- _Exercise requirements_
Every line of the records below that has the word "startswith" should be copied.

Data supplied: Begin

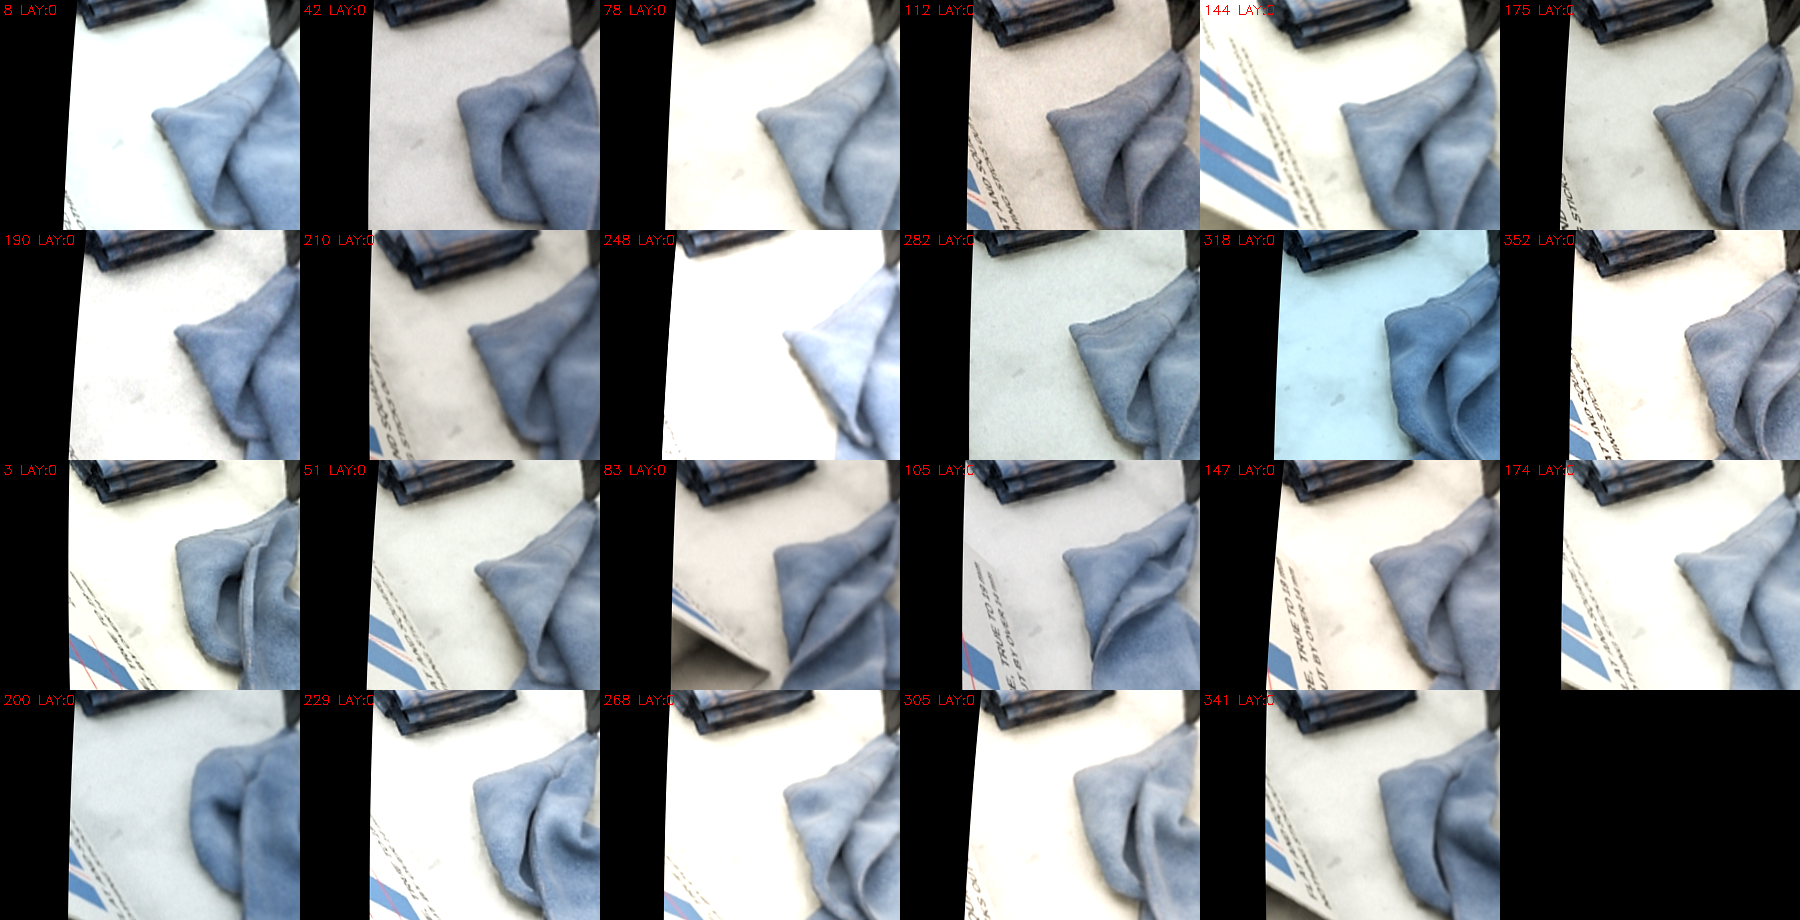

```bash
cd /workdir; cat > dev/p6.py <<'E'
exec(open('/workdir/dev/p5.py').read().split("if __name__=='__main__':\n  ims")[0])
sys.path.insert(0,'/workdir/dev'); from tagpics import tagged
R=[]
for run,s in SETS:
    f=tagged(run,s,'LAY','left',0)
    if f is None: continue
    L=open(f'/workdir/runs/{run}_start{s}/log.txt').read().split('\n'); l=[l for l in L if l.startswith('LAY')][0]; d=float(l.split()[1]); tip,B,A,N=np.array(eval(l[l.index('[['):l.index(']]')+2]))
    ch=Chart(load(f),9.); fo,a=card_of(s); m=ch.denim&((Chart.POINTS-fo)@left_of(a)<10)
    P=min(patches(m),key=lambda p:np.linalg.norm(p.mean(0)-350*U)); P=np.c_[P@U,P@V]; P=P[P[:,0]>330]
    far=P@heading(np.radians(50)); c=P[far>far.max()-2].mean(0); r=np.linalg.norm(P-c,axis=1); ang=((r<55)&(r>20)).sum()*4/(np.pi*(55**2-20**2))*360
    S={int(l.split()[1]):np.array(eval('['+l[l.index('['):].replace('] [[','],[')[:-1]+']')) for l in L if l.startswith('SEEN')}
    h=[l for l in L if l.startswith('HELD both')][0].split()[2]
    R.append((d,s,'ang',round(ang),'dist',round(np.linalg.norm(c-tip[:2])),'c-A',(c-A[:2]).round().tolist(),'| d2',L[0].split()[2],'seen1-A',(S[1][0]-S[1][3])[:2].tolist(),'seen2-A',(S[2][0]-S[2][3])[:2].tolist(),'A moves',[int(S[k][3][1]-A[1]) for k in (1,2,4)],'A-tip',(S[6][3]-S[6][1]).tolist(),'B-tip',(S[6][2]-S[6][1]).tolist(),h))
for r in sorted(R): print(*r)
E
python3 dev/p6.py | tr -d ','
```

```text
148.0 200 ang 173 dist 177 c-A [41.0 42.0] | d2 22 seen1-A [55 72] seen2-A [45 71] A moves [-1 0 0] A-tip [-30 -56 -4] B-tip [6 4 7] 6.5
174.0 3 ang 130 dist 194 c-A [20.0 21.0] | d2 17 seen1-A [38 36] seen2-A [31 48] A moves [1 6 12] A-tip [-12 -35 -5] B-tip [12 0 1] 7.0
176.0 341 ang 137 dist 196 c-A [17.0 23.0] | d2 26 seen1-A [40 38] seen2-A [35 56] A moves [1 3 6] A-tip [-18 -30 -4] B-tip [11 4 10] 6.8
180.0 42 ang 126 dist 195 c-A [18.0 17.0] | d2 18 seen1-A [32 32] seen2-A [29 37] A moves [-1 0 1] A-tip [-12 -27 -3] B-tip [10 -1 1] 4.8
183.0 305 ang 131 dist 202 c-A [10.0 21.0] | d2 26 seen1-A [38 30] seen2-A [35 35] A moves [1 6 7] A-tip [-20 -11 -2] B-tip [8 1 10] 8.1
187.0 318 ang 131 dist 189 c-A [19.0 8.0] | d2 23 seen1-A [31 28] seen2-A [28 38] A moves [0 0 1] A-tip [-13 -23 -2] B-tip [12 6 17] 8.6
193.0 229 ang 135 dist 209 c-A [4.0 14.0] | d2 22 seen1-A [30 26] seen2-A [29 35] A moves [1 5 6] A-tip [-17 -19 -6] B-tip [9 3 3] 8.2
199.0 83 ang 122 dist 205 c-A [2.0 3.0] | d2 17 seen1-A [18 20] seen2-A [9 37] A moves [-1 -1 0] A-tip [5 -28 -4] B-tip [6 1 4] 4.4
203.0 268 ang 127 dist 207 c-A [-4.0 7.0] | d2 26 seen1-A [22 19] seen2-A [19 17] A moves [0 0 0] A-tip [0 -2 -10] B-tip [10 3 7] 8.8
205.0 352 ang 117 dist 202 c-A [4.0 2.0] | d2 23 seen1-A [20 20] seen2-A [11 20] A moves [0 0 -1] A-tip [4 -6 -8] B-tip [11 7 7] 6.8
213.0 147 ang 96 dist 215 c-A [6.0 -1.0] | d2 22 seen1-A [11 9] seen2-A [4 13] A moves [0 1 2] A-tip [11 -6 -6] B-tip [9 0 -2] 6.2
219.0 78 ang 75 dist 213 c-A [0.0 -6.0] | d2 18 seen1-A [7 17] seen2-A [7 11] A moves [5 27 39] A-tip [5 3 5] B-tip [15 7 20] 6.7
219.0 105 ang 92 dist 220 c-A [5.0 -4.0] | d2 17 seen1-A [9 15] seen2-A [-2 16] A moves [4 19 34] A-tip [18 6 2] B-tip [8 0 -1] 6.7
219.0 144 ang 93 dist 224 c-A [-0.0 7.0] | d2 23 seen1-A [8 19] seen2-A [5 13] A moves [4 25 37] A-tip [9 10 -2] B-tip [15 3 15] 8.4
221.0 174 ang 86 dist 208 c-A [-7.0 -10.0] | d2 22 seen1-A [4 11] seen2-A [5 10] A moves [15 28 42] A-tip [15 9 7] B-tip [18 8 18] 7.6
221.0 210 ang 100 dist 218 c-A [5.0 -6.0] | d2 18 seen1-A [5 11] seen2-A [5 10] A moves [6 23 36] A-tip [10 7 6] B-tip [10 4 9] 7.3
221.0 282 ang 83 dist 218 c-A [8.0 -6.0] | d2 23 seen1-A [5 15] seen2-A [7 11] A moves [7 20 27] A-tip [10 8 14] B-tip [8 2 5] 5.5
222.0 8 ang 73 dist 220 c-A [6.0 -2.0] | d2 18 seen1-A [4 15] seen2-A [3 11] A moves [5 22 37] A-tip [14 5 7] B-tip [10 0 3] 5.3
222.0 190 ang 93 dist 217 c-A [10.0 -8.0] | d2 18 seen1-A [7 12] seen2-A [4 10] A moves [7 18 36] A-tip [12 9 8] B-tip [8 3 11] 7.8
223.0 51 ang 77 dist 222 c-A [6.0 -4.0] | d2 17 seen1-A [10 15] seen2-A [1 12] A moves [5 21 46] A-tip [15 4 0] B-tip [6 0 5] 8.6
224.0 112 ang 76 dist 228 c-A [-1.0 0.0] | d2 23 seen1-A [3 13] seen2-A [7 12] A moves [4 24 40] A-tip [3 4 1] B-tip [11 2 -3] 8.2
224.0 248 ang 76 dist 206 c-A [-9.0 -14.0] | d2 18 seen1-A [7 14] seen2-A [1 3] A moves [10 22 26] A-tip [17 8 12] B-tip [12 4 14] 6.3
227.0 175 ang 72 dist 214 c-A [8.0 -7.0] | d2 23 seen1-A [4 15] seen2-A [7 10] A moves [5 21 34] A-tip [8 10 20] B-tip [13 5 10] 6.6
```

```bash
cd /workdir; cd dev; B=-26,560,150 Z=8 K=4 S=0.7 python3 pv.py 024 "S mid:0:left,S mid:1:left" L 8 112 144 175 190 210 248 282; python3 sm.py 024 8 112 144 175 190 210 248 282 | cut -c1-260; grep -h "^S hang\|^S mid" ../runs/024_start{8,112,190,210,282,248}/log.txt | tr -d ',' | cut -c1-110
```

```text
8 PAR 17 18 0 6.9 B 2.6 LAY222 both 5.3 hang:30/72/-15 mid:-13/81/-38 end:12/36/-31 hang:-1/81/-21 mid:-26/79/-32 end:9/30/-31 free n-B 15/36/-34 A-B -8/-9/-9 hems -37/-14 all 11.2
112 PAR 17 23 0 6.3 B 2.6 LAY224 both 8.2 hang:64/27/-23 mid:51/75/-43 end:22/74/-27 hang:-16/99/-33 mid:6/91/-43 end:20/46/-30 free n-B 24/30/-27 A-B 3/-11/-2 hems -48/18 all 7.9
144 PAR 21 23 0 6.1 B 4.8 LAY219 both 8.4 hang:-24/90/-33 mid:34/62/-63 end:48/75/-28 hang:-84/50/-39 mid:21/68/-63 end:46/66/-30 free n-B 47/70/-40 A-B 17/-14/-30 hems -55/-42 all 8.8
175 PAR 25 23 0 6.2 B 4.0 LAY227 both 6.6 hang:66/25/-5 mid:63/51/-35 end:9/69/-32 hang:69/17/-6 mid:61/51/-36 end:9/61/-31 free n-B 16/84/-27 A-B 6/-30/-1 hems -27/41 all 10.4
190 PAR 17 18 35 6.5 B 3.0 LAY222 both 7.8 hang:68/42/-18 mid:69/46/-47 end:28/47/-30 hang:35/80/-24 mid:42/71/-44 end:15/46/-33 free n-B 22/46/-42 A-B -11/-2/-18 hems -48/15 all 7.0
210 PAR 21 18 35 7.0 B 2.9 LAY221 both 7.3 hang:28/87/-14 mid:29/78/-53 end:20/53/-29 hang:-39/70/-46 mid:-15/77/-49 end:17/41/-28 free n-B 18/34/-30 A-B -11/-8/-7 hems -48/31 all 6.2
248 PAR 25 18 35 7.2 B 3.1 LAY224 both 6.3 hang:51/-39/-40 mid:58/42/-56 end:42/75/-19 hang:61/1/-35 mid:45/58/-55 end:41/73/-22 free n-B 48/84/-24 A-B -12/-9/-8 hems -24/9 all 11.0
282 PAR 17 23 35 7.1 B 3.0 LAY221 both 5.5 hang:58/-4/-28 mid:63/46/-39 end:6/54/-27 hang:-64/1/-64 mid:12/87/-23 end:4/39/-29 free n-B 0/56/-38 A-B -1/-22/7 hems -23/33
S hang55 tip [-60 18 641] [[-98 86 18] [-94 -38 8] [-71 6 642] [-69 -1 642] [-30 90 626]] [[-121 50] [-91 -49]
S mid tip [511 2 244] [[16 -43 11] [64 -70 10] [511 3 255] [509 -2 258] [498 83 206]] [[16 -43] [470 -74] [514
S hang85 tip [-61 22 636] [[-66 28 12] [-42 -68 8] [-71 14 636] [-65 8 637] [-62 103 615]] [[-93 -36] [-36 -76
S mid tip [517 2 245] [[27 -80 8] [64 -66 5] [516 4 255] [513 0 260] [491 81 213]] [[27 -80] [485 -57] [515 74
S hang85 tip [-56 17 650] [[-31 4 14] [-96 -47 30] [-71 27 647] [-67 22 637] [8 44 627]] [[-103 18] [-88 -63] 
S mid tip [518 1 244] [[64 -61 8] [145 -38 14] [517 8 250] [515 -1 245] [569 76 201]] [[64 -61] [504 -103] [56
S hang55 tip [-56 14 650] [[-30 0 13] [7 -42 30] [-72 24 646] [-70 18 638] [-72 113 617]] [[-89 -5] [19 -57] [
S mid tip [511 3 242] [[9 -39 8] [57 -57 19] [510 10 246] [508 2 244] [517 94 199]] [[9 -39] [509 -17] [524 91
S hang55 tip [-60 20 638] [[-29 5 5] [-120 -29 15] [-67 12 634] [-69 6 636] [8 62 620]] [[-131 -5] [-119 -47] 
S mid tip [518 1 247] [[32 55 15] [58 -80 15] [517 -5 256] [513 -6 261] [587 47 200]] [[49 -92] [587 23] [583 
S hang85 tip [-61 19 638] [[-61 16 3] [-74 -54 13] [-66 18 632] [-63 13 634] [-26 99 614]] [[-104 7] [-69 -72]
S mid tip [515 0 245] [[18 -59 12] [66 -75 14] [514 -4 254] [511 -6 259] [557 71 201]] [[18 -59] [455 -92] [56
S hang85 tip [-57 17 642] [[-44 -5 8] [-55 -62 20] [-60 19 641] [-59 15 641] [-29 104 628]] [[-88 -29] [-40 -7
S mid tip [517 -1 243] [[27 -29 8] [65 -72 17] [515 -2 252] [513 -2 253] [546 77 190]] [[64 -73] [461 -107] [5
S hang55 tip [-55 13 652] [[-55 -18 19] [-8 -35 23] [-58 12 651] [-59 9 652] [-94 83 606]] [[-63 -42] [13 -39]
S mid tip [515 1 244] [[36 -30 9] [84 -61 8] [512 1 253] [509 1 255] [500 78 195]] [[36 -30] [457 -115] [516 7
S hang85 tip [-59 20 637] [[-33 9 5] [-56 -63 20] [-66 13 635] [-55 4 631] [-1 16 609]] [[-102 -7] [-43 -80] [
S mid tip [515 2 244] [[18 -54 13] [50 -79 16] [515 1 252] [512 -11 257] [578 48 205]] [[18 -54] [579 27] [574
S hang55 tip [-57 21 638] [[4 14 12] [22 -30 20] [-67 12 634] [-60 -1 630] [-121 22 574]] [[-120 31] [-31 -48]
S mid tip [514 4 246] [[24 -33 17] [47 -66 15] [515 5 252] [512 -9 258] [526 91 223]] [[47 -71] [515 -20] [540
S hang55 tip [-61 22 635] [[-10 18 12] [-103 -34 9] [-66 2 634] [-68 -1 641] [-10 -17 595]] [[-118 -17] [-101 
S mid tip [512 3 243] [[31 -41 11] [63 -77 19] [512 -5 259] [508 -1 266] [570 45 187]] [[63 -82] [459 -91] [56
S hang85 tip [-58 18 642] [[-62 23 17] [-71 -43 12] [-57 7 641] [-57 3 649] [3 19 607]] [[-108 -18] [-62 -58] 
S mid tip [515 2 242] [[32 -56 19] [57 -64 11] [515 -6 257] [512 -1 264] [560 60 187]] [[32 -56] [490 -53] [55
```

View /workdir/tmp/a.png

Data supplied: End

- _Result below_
    L=open(f'/workdir/runs/{run}_start{s}/log.txt').read().split('\n'); l=[l for l in L if l.startswith('LAY')][0]; d=float(l.split()[1]); tip,B,A,N=np.array(eval(l[l.index('[['):l.index(']]')+2]))
    S={int(l.split()[1]):np.array(eval('['+l[l.index('['):].replace('] [[','],[')[:-1]+']')) for l in L if l.startswith('SEEN')}
    h=[l for l in L if l.startswith('HELD both')][0].split()[2]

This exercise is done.